Trust me...I was a teacher in The Bronx; I have seen a lot...No, a parent doesn't scare me. I won't tolerate a parent who abuses his/her child. Period.
It has nothing to do with "what I would be thinking later" but with stopping a behavior that I KNOW will hurt the child forever. BTW...Do you know how many kids are taken to the pediatricians "because pain on the shoulders"? Many...and in most cases the pain is the result of his/her parents pulling them by the hand "to walk at the parents' speed".
Which actually brings up the aspect of “unintentional” abuse. My first wife was a cosmetologist and regularly fussed at mothers who wanted their little girls to have hair down to their ankles. She came by her “fussing” quite honestly because a couple of doctors had sent girls to have their hair cut in order to alleviate the headaches they were having. And then there are the mothers (and dads) who insist that their daughters enter into beauty contests.which to me is unintentional abuse. But then, there are the ones I have seen when I worked hotels and some of the mothers are absolute tyrants. Until I stopped her, one mother was slapping her daughter around because she missed a note or two whilst playing the piano for the talent portion of the contest.
The word, “abuse” has the same definition no matter the circumstance so perhaps in a case akin to the long hair diagnosis, a better wording might be, “an action or lack of action resulting in an unintended consequence”.

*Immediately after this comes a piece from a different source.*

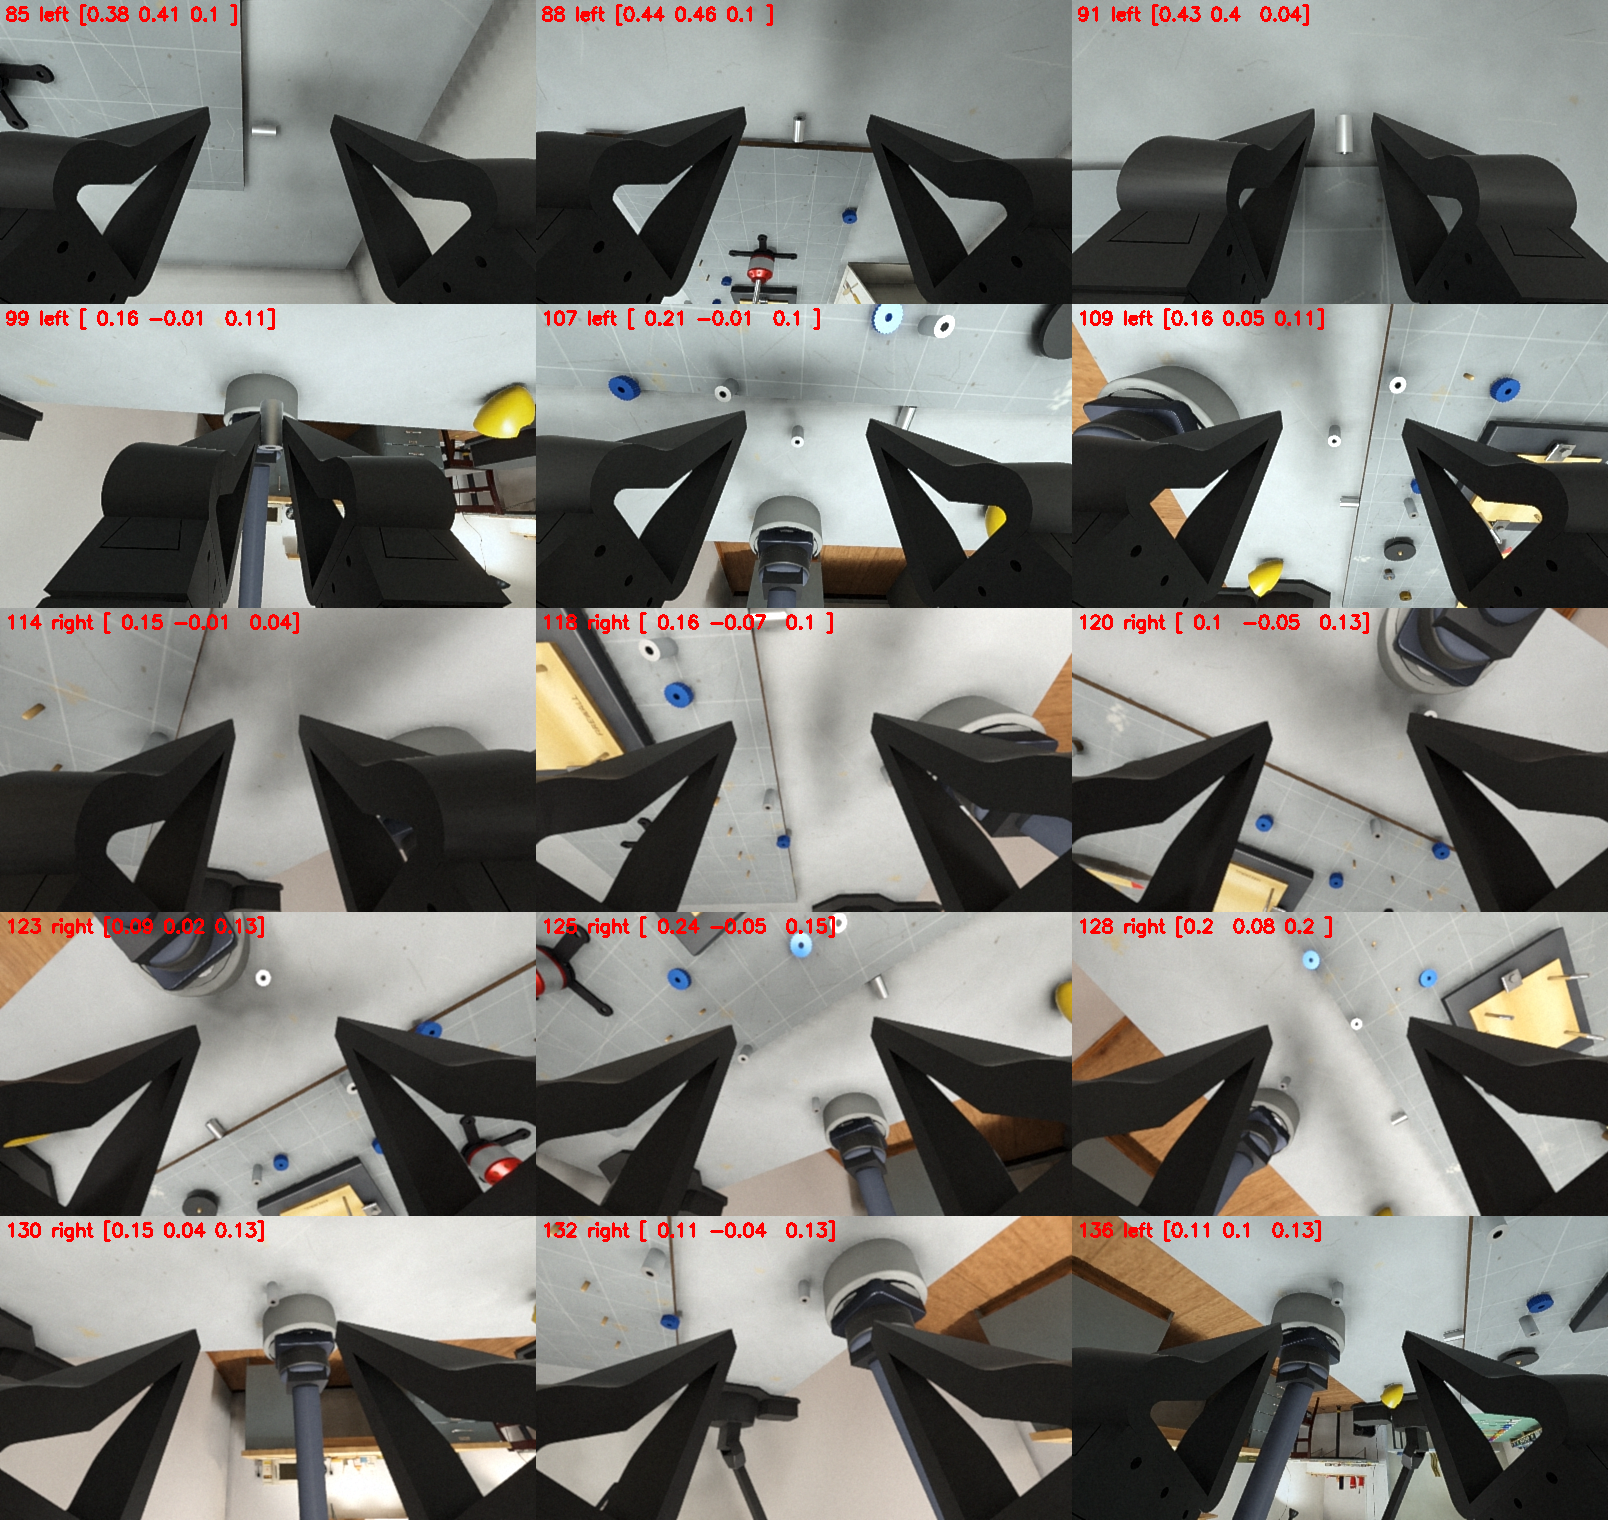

Any way you use it.......abuse is abuse. Gee, anything imposed on a person -long hair that causes headaches / facilitates injuries and bullying or hair pulled back so tight as to causes "a two feet high forehead"- is abuse.
I am not at all sure if you are proposing an argument to my statements or not. Look, by the time I was 12, I was on my own, putting myself through school, buying my own clothes, had a job and rented a room. I know what abuse is. Other than my dad and stepmother, the most abuse I received was from a few teachers from grades 1st thru 6th. Why? No one until I reached the 7th grade recognized that I was capable and willing to do above average work, Once recognized, by the time I hit 15 I was not only doing junior and senior work but taking 2 college level courses and graduated high school by the time I was 16 and entered the Army when I was 17.
My instincts are as yours, Silvia. My only hesitation would be out of concern for the child paying the price behind closed doors of the anger I stirred up by calling the parent out in public.
@Silvia Benoit Not sure I what I would of done. Verbal abuse is a bit different than physical abuse. However you did what you felt was right at the time and that is what matters.